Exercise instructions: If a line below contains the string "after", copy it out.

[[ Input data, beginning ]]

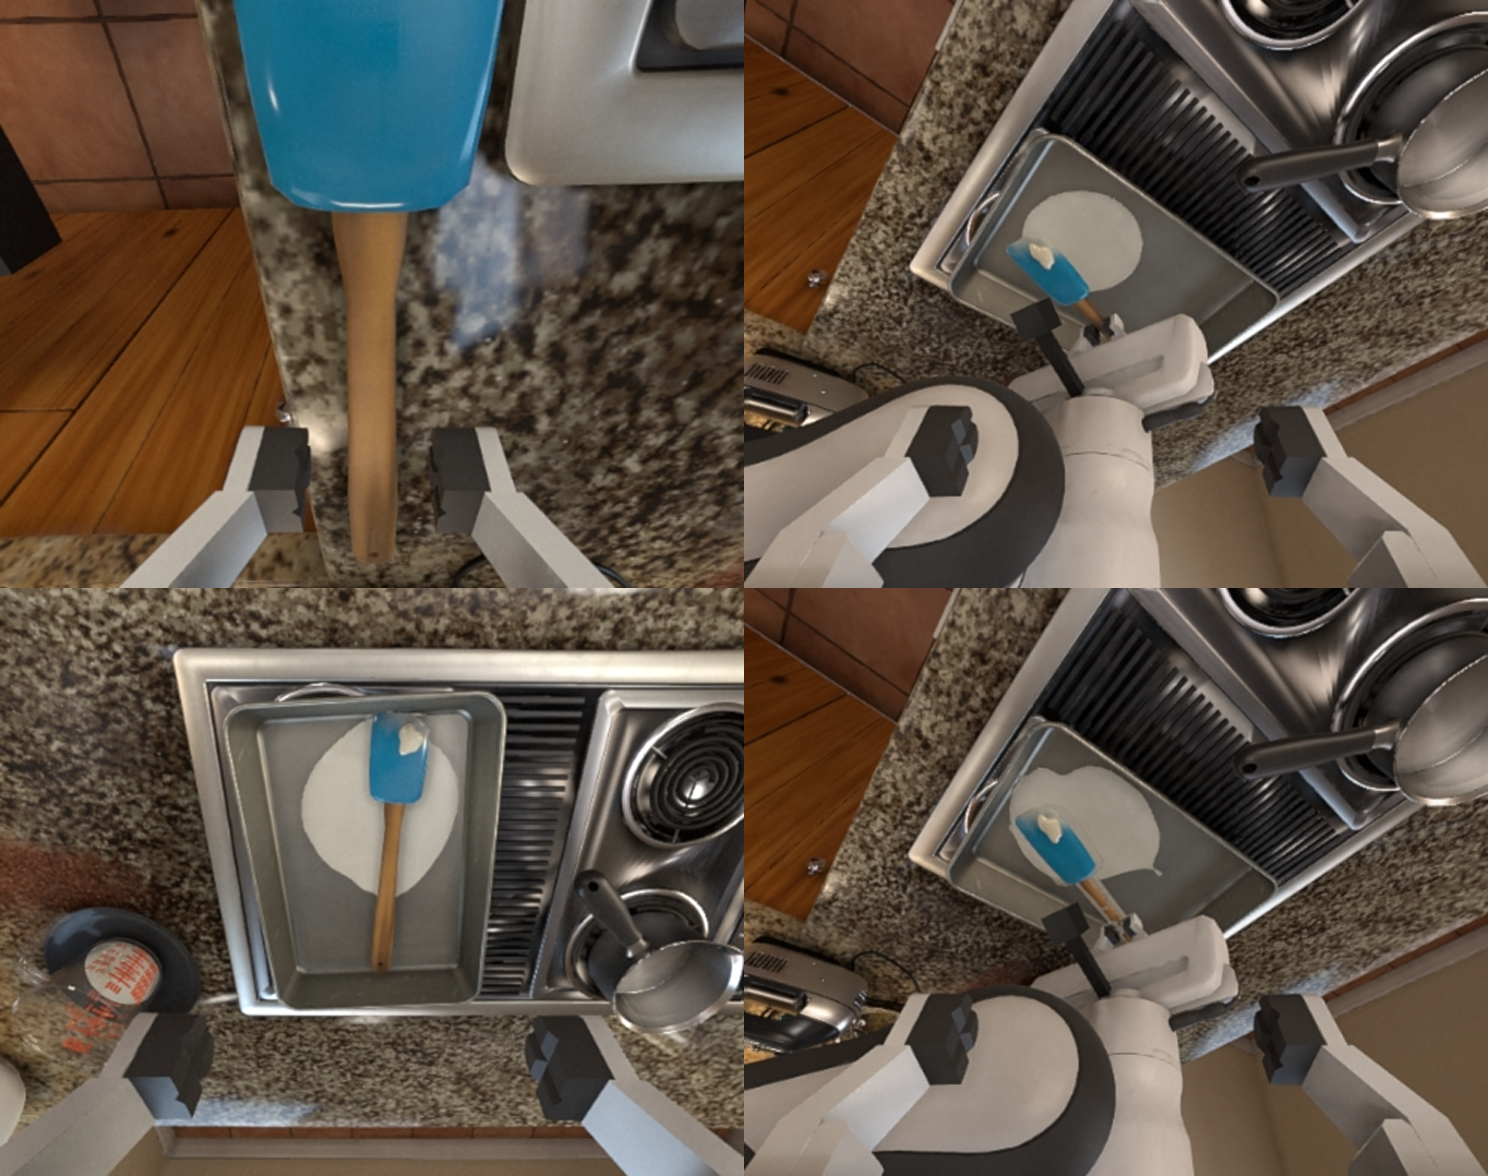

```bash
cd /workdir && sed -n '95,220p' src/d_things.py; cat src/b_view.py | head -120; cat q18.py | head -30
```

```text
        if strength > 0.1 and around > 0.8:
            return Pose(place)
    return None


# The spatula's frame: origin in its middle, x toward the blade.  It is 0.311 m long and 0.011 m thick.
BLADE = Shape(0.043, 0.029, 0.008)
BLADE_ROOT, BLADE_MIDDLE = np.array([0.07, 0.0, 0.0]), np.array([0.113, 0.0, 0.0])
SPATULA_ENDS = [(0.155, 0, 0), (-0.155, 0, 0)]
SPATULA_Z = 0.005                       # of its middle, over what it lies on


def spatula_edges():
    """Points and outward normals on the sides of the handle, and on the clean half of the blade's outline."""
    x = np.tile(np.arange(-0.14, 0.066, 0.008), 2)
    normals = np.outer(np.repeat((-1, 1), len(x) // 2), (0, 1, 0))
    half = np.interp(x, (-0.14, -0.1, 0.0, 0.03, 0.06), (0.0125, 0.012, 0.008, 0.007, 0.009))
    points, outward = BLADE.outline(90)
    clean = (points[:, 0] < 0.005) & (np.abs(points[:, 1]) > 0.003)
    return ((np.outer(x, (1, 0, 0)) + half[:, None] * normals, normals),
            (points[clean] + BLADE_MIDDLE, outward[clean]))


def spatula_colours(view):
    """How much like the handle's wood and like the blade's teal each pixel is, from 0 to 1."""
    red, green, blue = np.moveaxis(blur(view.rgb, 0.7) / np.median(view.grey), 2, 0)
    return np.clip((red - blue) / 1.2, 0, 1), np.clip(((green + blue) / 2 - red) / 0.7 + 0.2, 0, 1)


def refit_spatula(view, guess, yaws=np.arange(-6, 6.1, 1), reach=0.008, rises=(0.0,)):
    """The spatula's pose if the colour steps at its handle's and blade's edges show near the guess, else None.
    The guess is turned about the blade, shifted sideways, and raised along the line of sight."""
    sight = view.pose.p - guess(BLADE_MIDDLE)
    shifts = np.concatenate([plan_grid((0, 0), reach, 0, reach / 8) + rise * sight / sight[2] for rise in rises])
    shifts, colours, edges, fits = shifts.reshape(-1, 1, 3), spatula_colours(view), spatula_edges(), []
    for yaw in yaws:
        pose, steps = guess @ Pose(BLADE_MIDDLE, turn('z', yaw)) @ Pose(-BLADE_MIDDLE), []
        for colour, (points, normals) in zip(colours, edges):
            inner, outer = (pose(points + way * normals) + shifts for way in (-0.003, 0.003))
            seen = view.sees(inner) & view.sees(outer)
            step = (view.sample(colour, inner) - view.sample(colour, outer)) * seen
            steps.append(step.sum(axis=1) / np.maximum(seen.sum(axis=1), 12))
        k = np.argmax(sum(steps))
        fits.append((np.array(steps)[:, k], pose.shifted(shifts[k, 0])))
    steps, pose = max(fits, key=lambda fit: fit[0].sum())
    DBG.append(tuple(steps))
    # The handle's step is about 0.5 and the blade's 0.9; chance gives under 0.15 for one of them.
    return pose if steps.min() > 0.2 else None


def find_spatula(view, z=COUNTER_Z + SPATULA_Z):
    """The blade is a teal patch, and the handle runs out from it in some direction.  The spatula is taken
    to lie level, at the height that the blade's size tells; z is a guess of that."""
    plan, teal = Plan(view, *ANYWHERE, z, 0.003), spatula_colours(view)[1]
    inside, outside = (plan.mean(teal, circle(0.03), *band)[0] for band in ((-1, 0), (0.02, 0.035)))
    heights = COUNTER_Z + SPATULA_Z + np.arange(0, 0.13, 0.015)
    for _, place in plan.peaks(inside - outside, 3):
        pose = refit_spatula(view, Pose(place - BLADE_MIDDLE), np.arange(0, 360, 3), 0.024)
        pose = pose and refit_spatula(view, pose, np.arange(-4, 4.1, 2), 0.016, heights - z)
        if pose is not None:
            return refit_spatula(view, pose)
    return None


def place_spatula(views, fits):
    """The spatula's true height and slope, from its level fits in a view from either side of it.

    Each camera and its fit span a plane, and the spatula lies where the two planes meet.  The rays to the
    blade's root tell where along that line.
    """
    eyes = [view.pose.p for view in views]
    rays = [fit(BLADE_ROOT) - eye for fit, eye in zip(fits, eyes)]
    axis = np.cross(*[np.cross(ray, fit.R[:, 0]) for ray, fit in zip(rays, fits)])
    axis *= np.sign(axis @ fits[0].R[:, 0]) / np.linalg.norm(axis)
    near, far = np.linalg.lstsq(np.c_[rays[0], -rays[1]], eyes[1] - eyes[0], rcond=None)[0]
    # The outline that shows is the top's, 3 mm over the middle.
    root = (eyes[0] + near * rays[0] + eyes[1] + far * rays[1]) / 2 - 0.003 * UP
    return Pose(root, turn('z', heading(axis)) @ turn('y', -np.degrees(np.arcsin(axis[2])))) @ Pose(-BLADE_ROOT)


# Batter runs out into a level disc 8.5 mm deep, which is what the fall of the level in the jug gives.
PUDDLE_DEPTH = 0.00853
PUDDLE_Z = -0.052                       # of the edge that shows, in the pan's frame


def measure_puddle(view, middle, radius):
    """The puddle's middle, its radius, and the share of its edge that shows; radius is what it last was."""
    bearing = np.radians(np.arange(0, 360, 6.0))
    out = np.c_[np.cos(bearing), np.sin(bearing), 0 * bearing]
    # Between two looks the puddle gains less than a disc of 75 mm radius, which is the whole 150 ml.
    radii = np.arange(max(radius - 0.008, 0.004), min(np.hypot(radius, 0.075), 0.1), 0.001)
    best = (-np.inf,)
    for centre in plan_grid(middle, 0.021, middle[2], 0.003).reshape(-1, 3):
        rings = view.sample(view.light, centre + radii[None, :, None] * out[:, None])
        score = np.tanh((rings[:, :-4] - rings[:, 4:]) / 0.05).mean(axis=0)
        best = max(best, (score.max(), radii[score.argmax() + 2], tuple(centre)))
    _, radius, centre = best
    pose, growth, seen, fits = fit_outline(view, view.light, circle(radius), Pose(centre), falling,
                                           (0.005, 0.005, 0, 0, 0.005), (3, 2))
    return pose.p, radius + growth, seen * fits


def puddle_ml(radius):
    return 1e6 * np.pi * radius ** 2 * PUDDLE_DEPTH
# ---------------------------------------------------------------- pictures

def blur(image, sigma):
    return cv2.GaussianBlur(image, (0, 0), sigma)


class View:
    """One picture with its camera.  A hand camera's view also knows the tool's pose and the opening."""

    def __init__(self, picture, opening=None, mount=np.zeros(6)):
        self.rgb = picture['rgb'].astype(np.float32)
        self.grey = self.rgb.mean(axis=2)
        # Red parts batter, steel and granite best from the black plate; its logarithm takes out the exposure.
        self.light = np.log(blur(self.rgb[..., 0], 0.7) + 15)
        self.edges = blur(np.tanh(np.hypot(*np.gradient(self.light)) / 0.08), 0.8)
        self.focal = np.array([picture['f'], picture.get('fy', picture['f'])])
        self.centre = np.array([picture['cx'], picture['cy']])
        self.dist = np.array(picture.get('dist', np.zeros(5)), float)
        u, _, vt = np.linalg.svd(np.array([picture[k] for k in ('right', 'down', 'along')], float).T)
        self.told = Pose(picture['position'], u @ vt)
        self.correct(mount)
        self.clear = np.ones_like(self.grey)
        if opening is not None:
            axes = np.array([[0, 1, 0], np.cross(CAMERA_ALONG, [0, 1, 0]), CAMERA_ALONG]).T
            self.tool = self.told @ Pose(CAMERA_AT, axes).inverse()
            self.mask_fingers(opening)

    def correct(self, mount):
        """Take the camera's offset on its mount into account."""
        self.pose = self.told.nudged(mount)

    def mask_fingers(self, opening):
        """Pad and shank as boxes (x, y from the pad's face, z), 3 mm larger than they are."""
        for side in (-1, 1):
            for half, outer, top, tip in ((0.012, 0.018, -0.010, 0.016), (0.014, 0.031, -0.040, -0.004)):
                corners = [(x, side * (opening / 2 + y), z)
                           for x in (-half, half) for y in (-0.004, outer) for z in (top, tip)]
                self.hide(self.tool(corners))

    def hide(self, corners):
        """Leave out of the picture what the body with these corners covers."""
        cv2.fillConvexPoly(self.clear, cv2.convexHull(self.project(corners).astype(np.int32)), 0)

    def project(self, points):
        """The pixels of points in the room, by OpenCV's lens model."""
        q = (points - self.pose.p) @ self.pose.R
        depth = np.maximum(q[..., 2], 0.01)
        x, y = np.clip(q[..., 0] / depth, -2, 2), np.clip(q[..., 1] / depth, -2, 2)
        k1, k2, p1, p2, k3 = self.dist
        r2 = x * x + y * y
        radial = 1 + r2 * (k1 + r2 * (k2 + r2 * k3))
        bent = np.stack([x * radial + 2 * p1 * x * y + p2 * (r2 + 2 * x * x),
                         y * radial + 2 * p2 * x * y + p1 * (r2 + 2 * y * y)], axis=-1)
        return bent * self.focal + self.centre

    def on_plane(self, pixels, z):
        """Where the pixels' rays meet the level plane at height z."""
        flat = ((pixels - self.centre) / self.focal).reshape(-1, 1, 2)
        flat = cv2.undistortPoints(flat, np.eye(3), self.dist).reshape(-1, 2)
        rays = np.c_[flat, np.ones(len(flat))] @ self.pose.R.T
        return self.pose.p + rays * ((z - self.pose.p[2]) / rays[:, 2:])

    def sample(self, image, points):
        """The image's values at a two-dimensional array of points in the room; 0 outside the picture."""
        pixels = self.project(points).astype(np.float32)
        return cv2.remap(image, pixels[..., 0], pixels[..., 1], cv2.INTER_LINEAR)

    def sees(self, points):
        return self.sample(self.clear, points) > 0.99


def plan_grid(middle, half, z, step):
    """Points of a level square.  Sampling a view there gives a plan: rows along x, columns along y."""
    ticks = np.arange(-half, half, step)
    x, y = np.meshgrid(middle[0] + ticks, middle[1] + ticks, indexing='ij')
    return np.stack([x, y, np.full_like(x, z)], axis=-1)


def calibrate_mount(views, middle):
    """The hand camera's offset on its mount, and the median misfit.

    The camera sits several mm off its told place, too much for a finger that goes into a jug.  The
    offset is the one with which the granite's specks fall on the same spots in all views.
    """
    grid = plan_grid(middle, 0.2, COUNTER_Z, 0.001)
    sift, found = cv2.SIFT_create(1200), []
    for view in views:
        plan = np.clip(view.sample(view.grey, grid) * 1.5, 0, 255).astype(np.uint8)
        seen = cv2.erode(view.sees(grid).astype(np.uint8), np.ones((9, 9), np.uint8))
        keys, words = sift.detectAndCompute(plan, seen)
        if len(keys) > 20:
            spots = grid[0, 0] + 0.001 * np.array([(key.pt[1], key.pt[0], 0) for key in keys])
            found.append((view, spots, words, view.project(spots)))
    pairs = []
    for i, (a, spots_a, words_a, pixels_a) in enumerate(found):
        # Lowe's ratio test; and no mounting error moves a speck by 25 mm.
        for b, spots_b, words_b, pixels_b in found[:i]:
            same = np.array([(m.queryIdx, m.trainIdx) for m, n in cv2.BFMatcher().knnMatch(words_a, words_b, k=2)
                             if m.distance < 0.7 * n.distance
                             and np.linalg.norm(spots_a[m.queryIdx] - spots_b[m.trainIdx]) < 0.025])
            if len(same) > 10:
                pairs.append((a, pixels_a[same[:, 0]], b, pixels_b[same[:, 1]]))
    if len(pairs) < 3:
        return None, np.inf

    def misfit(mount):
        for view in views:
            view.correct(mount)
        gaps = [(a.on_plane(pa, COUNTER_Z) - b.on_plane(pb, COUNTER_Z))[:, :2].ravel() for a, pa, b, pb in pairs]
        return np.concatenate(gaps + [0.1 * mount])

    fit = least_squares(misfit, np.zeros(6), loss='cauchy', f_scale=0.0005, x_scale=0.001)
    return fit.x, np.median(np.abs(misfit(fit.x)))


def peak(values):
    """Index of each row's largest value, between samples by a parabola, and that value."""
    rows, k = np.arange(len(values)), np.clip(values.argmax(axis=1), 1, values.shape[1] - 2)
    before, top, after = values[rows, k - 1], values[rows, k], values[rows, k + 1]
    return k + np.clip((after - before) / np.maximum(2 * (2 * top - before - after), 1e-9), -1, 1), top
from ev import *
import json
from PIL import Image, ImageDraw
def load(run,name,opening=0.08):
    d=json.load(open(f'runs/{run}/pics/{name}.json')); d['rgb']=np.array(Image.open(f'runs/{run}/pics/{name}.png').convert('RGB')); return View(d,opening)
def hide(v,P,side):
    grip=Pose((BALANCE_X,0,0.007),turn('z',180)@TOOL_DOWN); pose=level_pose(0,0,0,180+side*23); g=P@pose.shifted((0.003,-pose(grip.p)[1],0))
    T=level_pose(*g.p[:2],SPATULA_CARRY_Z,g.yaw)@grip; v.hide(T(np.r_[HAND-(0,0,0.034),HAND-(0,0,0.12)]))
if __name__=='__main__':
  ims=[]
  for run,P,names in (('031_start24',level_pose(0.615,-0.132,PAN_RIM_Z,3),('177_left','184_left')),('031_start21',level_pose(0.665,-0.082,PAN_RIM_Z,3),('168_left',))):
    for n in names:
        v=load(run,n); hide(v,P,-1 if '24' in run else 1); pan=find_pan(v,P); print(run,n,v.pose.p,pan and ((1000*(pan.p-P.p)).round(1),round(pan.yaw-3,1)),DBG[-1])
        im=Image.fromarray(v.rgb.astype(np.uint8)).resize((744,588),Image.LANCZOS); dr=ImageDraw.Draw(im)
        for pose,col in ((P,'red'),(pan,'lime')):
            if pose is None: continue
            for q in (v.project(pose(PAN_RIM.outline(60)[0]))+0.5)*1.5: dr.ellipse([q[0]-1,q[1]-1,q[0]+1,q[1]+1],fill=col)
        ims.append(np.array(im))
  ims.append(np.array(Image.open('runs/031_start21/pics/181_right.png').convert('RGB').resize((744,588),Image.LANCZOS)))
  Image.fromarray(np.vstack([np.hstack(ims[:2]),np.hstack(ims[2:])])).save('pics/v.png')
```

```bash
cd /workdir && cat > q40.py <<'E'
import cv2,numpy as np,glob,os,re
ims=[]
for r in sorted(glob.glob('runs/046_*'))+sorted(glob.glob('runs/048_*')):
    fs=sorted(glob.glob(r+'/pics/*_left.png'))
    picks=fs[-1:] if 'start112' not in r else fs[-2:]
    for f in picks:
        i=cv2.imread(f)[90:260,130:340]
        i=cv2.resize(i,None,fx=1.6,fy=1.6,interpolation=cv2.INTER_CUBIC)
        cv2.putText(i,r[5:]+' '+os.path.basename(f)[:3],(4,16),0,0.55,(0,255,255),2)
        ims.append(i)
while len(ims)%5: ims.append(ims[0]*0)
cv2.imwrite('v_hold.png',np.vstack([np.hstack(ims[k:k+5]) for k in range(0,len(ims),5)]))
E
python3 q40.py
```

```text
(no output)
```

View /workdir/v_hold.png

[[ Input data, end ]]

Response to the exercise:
    before, top, after = values[rows, k - 1], values[rows, k], values[rows, k + 1]
    return k + np.clip((after - before) / np.maximum(2 * (2 * top - before - after), 1e-9), -1, 1), top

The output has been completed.